Малой Дарра считал, что это что-то сродни взрослым мечтам. Вот он сам о чём мечтал? О такой же лошадке, что и у Донахъю, об отдельной кровати для каждого в семействе, о трёх, нет, о четырёх печках новых, чтоб по одной на угол, и чтоб зимой по утру без судорог просыпаться. У взрослых же мечты явно побольше. Ну там чтоб земля твоя была от горизонта до горизонта. Чтоб налогов не платить. Чтоб англичан в глаза не видать, а если и видать, то чтоб они за дедушку прощенья просили и подарками отдаривались, глупые, как будто это дедушку вернёт (но лошадку вон у того столбика привяжите, да-да)!

Разговаривающие о политике взрослые словно волю себе давали, даже если замыкались, в глухой обороне отстаивая свои принципы и идеалы. Глаза их всё одно загорались, голоса становились сильнее, а слова — крепче и разнообразнее.

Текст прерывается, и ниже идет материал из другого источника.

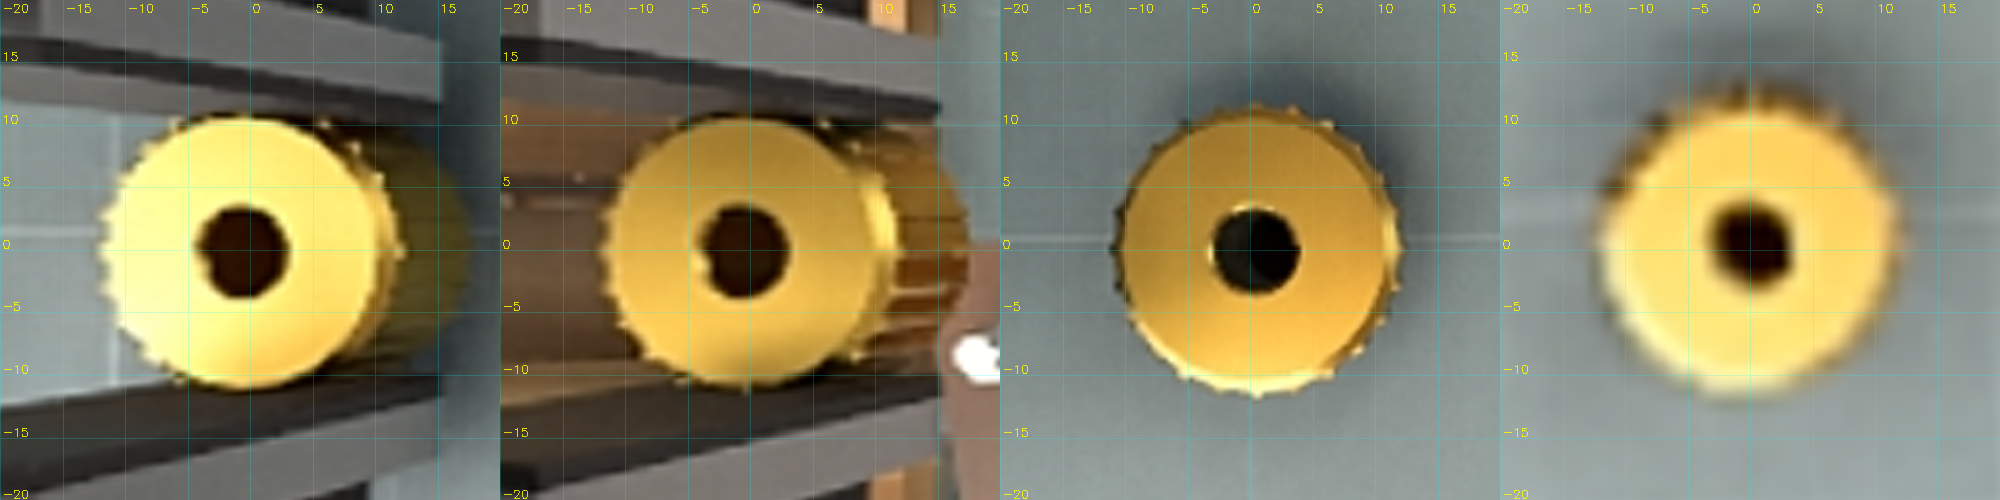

Уж не поросей с телятами обсуждали! Большие дела. Дарра большую часть новых для себя слов как раз из разговоров про политику и узнавал. Интересно.

А тут ещё и Джон Браун! В него ж прям вот играть можно, хотя на то фантазии дворовым сборищам редко хватало, по крайней мере так, чтобы больше чем на пять минут игры. То речь какую пламенную сымитировать с вершины гордого пенька, то заготовку хвороста на растопку "кон-тра-бан-дой" оружия в Канзас обозвать, то вдруг объявить лихо: "ату прослэйверов!" и погнать шутливо-задорно сухими ветками под руку подвернувшихся товарищей-побродяжников. Дарра не особо вникал в суть происходящего где-то там, но веселиться не забывал, а заодно и воздухом искренности надышаться. История Джона Брауна никого равнодушным не оставляла, и те времена, когда все вокруг обсуждали его борьбу, были поистине славными и живыми. А тот день, когда стало известно о повешении Брауна, Дарра и вовсе на всю жизнь запомнил — и холодок по спине, и пустоту непонятную и неприятную в животе, и липкое чувство бессилия, как когда идёшь весь в грязи под палящим солнцем, и знаешь, что до воды ещё топать и топать, и песок в волосах ещё долго хрустеть будет, и кожа чесаться под коркой песчаной, и в горле сухо, хоть ты тресни. Только чувство-то было такое, что воды вдобавок не стало. Добираешься до знакомой речки, а она вся высохла. Спрашиваешь прохожих про пруды, озёра, а они лишь плечами недоумённо пожимают.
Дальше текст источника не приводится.